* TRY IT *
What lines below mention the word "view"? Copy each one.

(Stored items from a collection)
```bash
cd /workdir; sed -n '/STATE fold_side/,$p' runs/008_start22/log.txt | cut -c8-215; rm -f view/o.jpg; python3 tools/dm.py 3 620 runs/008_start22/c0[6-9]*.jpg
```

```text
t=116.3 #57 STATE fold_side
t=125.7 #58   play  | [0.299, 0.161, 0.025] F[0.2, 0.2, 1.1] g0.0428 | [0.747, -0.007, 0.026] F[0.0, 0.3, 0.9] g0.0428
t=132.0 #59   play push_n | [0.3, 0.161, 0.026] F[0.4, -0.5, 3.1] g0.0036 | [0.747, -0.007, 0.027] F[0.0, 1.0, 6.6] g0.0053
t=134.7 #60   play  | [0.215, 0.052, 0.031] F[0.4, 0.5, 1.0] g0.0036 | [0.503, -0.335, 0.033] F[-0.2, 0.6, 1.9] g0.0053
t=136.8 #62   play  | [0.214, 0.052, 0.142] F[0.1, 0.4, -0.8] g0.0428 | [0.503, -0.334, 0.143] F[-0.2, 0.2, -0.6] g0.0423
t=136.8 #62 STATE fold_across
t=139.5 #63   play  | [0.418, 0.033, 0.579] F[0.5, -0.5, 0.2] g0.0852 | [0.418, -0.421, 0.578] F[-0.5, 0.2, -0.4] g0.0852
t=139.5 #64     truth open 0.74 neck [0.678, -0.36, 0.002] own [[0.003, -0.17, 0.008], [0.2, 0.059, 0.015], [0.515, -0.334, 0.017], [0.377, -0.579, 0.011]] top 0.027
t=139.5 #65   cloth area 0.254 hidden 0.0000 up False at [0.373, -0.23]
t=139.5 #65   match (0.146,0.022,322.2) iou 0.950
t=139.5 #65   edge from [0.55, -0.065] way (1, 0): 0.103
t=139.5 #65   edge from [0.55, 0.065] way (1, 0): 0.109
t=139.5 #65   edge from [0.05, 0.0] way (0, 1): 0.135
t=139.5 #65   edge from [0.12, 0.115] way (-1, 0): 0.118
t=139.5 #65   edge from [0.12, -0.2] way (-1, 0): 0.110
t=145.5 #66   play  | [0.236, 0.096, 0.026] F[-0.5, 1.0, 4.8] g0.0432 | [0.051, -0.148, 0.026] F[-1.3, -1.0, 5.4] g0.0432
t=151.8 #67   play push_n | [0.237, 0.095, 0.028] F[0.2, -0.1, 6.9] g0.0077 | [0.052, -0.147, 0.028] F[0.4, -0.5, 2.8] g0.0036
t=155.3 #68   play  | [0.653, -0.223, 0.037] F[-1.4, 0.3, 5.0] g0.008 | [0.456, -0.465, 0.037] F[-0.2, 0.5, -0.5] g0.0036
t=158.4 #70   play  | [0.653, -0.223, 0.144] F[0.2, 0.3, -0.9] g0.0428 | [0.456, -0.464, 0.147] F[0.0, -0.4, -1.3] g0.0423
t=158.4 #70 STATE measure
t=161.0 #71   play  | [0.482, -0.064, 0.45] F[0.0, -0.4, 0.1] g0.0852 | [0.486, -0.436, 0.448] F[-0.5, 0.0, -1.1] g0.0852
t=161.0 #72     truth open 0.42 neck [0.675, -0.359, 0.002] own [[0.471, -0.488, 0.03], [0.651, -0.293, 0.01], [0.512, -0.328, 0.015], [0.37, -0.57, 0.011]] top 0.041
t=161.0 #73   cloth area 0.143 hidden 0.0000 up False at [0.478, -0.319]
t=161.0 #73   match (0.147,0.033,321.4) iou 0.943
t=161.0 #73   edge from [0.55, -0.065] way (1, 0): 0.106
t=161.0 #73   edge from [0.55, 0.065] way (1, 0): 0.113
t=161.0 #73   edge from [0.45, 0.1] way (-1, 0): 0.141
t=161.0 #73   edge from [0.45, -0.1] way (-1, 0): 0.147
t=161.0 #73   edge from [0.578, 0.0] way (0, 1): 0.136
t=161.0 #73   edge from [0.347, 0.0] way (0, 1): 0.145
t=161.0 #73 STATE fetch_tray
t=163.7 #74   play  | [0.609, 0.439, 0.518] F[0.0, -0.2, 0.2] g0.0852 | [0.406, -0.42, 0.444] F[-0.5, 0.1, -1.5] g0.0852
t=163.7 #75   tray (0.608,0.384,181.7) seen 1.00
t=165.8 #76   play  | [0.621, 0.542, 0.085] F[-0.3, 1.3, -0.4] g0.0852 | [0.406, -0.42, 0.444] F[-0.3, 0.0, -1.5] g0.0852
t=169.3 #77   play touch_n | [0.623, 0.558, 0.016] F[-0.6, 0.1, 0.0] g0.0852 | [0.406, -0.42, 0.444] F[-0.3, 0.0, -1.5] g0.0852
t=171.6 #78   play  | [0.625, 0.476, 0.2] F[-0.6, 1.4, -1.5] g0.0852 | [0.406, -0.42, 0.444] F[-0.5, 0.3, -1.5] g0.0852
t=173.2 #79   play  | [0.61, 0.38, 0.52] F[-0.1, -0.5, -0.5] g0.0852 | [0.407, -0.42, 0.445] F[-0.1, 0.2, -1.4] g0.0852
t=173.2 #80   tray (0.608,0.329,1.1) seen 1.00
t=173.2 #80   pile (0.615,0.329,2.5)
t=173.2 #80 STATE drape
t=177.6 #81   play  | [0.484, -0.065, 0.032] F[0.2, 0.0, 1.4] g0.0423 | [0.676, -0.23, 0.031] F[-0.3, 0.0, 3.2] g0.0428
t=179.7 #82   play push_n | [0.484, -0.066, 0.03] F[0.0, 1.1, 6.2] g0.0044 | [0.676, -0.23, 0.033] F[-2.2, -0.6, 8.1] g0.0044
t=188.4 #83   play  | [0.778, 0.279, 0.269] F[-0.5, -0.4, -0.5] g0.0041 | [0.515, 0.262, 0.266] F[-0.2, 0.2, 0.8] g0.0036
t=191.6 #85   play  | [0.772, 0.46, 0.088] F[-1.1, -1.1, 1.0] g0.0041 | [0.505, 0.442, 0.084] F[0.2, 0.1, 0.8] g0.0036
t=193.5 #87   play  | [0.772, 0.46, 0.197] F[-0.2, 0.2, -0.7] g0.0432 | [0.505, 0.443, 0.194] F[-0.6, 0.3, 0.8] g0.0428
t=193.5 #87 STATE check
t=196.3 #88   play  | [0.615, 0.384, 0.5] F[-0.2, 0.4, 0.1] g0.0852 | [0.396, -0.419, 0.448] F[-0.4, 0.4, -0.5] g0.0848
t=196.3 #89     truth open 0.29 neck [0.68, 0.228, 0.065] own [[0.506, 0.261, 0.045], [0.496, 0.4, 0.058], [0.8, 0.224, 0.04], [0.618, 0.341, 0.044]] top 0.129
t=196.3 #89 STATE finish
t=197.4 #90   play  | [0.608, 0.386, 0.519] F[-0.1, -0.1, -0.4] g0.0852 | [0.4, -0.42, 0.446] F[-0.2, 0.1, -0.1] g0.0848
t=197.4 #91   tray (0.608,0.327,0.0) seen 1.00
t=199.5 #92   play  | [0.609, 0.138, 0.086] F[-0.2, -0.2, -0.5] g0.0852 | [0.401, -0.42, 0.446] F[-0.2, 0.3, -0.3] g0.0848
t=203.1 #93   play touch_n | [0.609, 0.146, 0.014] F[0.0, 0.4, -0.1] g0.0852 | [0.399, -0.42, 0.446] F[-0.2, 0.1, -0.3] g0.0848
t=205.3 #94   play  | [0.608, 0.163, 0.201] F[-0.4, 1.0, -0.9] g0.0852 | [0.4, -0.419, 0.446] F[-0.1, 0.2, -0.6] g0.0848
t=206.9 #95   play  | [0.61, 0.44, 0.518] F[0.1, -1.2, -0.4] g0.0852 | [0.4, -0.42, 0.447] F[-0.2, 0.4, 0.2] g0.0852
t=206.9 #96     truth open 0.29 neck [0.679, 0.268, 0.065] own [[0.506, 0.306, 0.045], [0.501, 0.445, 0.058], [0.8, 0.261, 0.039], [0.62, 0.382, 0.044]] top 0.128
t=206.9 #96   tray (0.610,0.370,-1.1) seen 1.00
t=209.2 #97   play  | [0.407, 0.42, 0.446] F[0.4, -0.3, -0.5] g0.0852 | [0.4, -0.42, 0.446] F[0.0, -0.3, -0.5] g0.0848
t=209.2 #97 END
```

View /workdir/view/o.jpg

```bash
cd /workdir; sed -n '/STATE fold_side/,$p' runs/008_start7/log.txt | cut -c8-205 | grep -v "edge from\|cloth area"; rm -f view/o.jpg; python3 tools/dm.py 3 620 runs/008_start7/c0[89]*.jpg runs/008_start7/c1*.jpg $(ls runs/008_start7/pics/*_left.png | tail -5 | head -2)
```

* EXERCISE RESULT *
cd /workdir; sed -n '/STATE fold_side/,$p' runs/008_start22/log.txt | cut -c8-215; rm -f view/o.jpg; python3 tools/dm.py 3 620 runs/008_start22/c0[6-9]*.jpg
View /workdir/view/o.jpg
cd /workdir; sed -n '/STATE fold_side/,$p' runs/008_start7/log.txt | cut -c8-205 | grep -v "edge from\|cloth area"; rm -f view/o.jpg; python3 tools/dm.py 3 620 runs/008_start7/c0[89]*.jpg runs/008_start7/c1*.jpg $(ls runs/008_start7/pics/*_left.png | tail -5 | head -2)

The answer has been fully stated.